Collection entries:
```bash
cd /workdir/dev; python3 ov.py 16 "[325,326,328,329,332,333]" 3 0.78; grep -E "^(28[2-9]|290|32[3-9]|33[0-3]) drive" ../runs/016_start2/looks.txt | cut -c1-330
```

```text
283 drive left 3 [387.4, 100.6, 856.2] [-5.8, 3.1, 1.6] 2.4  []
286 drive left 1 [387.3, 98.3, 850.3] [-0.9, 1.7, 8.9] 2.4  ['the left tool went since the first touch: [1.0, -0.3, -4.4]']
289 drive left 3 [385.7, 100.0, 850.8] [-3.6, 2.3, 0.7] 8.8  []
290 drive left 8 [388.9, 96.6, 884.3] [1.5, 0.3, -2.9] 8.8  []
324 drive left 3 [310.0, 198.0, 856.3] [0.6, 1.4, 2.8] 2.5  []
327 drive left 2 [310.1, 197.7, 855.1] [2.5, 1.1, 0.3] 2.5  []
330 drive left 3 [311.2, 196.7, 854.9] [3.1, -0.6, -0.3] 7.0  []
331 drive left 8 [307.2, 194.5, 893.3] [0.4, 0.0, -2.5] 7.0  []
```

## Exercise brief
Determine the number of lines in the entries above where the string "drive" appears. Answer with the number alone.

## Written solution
9